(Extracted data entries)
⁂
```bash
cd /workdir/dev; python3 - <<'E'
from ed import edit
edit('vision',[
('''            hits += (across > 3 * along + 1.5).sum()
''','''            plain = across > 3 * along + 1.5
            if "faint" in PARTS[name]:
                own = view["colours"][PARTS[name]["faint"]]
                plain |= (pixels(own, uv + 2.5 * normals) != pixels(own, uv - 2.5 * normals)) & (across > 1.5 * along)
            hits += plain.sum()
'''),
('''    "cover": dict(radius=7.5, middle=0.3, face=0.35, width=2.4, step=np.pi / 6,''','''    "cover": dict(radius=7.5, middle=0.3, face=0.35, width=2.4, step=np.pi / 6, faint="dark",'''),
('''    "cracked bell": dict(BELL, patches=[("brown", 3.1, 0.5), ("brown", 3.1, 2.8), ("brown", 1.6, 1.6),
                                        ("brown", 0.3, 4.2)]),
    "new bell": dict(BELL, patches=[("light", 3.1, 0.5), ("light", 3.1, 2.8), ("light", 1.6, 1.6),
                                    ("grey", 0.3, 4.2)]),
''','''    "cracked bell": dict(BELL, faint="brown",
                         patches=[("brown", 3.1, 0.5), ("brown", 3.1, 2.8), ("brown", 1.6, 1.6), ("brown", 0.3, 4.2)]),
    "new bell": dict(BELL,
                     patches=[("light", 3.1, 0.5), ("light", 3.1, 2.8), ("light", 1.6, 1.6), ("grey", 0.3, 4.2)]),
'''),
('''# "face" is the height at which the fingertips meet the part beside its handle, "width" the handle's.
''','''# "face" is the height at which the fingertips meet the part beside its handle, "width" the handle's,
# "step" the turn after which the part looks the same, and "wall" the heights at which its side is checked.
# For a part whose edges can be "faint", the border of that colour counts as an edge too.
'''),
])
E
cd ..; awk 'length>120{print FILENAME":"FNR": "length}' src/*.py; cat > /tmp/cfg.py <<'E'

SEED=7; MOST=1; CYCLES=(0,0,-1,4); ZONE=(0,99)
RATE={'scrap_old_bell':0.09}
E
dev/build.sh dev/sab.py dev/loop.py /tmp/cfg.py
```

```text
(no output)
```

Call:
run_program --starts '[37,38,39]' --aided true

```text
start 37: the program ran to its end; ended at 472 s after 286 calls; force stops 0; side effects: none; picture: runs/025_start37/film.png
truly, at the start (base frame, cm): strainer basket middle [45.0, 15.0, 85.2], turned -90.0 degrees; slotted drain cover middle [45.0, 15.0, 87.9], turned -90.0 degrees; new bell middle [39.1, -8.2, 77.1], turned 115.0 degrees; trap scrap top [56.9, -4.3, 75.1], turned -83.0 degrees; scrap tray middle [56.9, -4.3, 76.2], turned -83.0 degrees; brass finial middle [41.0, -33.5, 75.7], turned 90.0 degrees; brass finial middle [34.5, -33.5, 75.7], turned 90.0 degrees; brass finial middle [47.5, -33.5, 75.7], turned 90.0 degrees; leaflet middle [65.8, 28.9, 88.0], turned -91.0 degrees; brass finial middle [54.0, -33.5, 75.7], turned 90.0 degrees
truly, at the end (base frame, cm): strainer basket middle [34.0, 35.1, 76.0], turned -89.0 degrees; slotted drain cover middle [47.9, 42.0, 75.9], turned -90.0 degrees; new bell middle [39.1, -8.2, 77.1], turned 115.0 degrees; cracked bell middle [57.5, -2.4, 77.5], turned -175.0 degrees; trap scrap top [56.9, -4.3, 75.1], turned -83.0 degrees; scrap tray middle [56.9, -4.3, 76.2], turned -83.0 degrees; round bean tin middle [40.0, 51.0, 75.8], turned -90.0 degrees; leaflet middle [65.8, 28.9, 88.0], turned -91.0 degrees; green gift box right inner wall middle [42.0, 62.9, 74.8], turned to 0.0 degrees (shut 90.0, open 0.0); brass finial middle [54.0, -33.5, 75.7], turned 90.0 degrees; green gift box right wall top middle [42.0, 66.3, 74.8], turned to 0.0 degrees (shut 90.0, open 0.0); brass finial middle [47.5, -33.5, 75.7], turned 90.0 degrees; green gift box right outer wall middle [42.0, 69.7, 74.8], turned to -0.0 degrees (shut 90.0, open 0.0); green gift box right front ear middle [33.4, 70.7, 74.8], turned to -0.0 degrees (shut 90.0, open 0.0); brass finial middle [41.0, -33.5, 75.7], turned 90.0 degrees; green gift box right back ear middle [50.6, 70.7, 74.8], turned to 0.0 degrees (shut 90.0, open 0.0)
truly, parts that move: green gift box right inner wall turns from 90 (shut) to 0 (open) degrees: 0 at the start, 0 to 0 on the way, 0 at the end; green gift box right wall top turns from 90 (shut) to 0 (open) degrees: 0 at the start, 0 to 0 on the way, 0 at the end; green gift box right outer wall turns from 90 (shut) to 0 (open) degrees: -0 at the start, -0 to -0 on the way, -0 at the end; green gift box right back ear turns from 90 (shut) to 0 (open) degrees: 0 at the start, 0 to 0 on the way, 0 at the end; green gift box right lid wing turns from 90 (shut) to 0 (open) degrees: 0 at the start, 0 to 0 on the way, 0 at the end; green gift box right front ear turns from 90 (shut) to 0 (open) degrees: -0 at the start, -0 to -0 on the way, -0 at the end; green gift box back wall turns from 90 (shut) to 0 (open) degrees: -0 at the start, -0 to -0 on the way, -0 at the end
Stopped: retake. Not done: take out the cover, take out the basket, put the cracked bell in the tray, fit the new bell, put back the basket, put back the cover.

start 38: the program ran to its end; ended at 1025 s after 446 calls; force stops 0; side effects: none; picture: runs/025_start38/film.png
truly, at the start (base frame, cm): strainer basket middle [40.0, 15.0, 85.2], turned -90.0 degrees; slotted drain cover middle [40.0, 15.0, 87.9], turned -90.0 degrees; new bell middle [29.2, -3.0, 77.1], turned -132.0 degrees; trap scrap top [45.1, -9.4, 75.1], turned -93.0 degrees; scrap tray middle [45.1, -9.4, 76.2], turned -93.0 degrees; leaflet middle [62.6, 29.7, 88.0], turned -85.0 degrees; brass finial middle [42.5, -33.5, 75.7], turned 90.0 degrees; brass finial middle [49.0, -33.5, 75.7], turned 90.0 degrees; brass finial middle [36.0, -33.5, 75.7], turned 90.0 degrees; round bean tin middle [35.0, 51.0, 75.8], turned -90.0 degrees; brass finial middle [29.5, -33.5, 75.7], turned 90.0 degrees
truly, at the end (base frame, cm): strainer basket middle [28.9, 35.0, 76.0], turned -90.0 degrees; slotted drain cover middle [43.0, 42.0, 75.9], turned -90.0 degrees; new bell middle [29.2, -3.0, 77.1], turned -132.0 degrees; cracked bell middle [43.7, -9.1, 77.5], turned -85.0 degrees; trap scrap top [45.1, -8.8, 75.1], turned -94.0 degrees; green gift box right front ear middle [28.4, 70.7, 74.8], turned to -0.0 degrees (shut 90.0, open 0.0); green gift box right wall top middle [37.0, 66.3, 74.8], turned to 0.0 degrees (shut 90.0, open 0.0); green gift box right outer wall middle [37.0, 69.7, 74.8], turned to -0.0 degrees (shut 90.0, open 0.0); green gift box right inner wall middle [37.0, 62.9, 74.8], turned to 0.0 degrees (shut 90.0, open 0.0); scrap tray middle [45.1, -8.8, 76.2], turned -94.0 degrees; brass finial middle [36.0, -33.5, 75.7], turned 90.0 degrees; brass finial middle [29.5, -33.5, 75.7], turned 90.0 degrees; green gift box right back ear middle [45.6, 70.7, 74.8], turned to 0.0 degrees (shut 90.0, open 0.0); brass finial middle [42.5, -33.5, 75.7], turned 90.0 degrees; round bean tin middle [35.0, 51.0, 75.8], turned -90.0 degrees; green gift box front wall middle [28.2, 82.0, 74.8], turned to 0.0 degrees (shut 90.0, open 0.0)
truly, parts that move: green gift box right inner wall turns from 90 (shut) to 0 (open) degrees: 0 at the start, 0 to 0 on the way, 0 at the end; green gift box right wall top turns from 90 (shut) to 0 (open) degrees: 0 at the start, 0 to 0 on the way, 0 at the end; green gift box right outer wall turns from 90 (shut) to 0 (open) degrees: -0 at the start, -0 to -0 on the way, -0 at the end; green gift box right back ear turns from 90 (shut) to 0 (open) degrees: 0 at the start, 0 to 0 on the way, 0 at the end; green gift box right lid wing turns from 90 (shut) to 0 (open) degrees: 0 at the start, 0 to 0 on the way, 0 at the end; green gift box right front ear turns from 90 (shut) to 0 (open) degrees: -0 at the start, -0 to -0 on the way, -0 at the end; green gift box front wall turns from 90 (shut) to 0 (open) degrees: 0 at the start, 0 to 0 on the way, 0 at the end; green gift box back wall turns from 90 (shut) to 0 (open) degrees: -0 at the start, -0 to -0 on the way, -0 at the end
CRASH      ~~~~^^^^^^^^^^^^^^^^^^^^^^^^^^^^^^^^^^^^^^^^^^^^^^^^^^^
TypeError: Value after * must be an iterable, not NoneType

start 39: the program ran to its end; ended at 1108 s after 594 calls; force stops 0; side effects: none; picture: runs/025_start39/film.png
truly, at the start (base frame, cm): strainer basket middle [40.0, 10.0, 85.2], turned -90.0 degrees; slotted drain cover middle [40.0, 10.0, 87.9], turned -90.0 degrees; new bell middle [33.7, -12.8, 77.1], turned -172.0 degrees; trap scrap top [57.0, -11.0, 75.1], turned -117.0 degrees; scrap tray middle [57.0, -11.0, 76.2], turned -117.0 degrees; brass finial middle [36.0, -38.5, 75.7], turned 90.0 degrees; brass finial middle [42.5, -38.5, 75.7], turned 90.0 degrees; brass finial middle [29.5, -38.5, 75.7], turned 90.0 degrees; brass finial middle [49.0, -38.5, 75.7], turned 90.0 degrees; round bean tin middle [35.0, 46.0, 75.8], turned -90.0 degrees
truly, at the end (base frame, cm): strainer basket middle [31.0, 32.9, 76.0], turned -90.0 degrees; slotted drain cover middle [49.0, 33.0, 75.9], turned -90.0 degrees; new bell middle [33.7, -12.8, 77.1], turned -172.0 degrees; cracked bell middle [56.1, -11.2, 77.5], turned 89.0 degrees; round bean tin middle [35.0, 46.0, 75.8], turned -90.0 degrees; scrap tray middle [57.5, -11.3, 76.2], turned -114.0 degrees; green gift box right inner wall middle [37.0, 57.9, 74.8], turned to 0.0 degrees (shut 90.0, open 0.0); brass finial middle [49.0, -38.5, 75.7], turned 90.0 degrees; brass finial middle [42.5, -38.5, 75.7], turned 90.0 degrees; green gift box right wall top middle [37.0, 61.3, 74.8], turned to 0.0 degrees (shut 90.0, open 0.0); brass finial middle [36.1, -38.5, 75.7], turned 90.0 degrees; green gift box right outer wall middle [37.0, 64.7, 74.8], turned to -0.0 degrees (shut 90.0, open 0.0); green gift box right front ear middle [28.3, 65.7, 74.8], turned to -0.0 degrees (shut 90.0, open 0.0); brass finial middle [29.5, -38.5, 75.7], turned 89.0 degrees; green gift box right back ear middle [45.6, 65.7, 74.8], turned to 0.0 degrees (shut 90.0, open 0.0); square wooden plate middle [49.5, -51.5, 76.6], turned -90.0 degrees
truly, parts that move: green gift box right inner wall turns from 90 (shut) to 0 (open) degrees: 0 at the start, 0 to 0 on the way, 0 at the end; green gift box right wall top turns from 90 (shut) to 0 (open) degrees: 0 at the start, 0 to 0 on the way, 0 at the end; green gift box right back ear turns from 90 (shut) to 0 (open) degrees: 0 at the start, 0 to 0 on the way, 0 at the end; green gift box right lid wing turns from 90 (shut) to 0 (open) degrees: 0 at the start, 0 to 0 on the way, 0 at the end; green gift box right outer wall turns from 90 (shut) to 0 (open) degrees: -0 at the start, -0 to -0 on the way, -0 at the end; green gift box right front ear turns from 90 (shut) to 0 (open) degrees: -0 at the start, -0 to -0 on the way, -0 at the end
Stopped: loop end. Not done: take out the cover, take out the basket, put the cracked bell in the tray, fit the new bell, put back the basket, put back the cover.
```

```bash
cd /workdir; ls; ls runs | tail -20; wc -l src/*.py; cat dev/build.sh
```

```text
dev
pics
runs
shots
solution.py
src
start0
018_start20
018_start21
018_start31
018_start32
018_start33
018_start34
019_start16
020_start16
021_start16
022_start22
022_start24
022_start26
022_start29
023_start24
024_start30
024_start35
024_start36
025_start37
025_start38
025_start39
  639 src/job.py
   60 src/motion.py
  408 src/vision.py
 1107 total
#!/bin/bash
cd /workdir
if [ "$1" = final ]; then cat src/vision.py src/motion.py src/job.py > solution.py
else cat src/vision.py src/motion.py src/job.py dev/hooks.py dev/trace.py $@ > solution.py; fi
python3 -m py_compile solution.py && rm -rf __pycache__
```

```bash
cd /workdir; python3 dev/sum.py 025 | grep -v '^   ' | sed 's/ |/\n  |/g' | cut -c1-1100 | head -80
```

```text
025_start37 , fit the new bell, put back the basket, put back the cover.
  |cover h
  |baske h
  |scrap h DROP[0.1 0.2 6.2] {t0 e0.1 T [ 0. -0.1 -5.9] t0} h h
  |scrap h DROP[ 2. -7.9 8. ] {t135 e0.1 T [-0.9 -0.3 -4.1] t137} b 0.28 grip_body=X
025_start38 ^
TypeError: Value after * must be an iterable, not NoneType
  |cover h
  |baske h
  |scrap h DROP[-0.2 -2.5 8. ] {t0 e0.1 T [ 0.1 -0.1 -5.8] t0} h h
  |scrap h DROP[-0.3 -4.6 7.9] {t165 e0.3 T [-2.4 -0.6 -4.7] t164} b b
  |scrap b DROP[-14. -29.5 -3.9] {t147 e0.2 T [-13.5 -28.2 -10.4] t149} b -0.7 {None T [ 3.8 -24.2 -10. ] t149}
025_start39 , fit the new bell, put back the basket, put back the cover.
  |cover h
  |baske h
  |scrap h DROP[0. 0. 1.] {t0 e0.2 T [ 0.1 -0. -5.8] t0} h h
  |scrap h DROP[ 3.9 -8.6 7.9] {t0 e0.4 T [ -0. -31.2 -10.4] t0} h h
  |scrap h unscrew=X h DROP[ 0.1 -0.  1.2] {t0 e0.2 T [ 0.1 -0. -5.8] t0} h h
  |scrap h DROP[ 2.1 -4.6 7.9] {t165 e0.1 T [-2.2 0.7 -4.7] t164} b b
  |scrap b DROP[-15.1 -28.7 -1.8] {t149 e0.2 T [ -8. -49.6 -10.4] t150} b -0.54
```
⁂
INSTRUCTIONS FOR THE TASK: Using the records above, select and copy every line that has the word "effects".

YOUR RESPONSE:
start 37: the program ran to its end; ended at 472 s after 286 calls; force stops 0; side effects: none; picture: runs/025_start37/film.png
start 38: the program ran to its end; ended at 1025 s after 446 calls; force stops 0; side effects: none; picture: runs/025_start38/film.png
start 39: the program ran to its end; ended at 1108 s after 594 calls; force stops 0; side effects: none; picture: runs/025_start39/film.png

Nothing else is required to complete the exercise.